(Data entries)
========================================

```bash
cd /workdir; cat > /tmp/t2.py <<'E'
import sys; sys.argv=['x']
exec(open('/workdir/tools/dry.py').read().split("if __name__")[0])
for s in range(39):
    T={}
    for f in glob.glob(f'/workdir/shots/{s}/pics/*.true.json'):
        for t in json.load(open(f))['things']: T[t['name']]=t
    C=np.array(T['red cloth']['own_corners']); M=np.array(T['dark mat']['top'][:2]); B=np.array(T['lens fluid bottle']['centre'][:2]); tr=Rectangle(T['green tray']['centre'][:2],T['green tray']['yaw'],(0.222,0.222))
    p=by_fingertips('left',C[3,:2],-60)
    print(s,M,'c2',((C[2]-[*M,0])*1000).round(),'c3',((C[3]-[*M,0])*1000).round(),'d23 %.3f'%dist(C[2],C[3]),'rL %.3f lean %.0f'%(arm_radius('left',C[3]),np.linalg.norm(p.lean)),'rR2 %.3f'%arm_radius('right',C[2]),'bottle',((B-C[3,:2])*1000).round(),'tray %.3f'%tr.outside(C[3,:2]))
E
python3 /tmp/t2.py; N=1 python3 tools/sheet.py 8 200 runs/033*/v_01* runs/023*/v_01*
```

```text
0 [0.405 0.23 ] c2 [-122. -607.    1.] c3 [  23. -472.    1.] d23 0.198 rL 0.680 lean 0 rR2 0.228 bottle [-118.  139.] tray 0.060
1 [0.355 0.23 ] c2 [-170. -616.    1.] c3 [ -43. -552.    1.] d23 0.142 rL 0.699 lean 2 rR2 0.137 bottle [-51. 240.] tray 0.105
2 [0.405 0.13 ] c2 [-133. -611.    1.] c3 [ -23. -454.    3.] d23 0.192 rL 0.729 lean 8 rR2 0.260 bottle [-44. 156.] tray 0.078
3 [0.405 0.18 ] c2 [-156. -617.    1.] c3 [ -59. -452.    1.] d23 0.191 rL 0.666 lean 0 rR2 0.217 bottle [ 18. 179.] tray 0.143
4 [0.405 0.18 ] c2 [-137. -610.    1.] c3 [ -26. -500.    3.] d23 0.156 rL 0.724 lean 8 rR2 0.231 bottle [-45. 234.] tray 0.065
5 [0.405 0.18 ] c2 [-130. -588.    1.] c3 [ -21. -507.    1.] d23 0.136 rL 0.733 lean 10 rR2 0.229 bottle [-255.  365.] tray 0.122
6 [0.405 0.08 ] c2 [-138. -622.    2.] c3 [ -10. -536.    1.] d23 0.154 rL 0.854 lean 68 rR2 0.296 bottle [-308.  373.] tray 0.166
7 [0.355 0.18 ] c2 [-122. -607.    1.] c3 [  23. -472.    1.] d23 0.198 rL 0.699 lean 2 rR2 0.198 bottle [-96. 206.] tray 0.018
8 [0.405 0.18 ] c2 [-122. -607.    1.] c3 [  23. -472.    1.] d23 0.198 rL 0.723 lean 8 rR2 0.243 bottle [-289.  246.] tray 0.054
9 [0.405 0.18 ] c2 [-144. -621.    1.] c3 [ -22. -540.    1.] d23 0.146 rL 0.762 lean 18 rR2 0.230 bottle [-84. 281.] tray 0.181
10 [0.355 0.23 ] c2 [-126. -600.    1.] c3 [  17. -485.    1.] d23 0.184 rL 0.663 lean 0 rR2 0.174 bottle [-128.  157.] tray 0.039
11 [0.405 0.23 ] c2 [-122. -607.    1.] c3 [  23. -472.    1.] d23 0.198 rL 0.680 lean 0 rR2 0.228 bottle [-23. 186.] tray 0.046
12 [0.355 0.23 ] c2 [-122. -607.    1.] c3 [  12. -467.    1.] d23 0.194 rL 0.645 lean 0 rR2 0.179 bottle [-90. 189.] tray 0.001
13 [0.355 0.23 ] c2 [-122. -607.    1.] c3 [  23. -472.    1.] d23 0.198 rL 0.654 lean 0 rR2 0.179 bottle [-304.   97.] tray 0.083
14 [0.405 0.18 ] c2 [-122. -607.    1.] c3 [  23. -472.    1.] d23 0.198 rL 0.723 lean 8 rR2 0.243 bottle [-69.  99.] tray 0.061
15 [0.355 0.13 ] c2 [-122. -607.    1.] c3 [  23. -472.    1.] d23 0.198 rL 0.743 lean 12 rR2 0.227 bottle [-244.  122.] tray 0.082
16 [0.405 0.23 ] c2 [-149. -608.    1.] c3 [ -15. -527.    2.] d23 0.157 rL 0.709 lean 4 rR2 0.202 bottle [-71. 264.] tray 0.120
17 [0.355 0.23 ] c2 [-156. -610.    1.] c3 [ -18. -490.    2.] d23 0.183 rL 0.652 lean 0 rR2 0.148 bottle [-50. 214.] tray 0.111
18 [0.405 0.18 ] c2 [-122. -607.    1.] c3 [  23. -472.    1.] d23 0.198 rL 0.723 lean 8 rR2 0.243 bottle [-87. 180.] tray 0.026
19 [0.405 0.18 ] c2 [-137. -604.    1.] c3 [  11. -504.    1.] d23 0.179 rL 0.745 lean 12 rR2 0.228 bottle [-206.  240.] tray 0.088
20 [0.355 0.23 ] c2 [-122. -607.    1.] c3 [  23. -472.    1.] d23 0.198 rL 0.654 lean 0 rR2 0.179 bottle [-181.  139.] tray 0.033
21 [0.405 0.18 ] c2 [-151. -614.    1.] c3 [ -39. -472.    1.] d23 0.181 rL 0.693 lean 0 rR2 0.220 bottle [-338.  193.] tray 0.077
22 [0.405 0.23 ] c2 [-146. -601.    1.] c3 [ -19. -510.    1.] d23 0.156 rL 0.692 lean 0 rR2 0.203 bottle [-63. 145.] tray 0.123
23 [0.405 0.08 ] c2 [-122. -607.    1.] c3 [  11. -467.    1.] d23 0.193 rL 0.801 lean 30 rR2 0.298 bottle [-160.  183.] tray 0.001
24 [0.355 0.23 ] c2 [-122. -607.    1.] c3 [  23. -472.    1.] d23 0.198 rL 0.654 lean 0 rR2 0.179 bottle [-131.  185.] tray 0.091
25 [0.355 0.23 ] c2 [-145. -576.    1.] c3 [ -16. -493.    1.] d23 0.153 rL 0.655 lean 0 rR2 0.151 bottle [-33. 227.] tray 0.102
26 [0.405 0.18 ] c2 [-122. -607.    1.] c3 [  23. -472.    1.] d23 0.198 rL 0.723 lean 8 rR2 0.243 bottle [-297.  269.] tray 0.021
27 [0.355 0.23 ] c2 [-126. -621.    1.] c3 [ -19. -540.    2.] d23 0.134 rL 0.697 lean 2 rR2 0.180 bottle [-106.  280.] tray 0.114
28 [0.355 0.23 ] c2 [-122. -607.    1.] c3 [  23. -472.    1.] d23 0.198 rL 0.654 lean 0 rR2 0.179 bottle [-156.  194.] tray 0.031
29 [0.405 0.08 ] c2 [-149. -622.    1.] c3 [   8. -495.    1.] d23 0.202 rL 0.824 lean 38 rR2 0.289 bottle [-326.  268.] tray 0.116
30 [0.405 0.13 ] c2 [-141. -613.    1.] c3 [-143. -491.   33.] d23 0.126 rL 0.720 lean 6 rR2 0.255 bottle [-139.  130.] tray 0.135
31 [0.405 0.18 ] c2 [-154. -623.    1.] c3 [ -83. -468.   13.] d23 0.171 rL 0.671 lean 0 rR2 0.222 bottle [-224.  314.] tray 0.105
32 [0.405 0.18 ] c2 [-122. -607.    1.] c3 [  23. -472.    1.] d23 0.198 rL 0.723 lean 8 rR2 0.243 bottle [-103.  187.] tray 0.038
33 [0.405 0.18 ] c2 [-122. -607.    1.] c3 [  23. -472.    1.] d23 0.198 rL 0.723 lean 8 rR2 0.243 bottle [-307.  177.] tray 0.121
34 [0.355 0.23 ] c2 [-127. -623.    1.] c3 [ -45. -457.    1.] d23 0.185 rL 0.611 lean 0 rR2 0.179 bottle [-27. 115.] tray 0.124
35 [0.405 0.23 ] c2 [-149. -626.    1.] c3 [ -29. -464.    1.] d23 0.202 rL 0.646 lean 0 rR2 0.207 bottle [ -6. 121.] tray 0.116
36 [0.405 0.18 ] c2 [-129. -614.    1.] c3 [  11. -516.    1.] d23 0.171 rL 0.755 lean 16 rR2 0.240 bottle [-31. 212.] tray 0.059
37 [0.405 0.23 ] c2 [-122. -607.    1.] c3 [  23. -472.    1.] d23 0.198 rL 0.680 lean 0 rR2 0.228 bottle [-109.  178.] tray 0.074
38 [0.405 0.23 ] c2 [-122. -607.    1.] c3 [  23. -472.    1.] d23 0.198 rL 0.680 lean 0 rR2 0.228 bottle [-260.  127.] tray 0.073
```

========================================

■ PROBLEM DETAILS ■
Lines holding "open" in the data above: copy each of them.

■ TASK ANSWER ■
exec(open('/workdir/tools/dry.py').read().split("if __name__")[0])
        for t in json.load(open(f))['things']: T[t['name']]=t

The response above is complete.